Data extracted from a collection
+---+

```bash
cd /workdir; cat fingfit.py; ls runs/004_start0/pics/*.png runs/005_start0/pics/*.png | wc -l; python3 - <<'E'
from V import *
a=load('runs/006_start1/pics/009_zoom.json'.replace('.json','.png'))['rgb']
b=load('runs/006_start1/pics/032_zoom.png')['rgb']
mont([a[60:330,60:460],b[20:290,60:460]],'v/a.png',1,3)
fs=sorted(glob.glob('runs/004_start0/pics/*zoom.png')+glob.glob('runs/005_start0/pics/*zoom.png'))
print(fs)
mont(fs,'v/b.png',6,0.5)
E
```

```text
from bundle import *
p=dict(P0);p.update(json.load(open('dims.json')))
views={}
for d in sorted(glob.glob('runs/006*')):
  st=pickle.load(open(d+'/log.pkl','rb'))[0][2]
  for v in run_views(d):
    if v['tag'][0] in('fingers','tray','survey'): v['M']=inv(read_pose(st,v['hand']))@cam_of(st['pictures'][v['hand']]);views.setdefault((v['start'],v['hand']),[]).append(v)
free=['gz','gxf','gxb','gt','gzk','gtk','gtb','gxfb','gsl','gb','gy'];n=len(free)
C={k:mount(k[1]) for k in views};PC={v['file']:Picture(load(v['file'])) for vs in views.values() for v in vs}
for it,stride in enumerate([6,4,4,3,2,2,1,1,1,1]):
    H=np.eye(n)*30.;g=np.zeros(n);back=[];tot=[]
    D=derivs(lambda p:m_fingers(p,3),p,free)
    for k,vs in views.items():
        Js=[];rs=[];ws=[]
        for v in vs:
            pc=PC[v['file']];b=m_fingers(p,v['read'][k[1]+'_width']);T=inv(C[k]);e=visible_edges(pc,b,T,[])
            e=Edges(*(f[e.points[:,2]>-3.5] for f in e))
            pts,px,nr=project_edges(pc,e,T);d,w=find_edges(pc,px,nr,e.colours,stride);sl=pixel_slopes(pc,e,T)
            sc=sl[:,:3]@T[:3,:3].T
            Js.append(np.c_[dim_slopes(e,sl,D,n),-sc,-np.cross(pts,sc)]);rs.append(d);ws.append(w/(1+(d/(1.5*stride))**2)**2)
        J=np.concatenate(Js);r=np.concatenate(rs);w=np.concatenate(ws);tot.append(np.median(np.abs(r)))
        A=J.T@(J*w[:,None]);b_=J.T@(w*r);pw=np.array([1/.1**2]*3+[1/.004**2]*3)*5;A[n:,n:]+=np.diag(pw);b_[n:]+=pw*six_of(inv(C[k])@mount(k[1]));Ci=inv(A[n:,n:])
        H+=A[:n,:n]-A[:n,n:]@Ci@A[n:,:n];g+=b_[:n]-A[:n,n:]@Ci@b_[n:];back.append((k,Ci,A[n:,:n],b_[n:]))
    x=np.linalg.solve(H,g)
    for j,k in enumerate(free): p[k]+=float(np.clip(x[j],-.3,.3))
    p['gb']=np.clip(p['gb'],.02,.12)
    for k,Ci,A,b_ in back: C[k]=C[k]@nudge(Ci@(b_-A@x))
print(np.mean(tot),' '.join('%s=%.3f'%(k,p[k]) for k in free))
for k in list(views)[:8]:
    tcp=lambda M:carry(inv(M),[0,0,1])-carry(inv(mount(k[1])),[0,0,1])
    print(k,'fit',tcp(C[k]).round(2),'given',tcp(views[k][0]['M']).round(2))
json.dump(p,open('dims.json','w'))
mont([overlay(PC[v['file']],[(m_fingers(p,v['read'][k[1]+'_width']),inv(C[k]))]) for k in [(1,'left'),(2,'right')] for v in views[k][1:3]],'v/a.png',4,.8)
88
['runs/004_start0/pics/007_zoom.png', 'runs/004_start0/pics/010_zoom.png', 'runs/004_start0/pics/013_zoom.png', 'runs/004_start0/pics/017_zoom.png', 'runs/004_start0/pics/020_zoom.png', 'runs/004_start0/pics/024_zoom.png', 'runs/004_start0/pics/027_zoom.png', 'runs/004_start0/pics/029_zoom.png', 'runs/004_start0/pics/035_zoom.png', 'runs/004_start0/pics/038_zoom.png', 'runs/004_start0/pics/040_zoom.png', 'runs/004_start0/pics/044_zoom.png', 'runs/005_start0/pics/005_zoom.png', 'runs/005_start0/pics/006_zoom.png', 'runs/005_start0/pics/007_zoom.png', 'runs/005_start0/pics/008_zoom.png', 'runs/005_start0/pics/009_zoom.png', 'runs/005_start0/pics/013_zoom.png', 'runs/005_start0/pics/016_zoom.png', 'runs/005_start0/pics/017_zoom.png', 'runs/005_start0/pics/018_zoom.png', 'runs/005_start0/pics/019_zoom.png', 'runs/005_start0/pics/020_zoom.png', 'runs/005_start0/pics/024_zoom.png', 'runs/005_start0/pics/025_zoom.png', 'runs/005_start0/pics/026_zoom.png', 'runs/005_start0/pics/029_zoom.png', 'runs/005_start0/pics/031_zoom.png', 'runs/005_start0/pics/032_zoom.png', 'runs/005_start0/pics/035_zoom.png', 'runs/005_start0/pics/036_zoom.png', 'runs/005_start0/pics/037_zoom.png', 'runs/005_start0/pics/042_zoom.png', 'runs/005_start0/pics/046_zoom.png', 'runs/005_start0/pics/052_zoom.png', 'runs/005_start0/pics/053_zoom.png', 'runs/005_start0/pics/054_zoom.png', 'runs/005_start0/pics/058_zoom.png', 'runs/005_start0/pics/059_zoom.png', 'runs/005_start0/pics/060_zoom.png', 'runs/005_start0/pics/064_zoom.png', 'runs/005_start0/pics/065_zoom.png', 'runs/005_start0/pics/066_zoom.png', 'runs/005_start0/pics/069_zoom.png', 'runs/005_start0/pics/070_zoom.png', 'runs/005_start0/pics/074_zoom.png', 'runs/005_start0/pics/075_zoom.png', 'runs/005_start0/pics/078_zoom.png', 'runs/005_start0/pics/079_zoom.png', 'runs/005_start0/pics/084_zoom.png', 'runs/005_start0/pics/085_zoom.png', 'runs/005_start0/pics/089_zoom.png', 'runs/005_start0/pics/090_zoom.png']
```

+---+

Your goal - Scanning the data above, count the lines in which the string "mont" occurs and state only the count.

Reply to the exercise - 3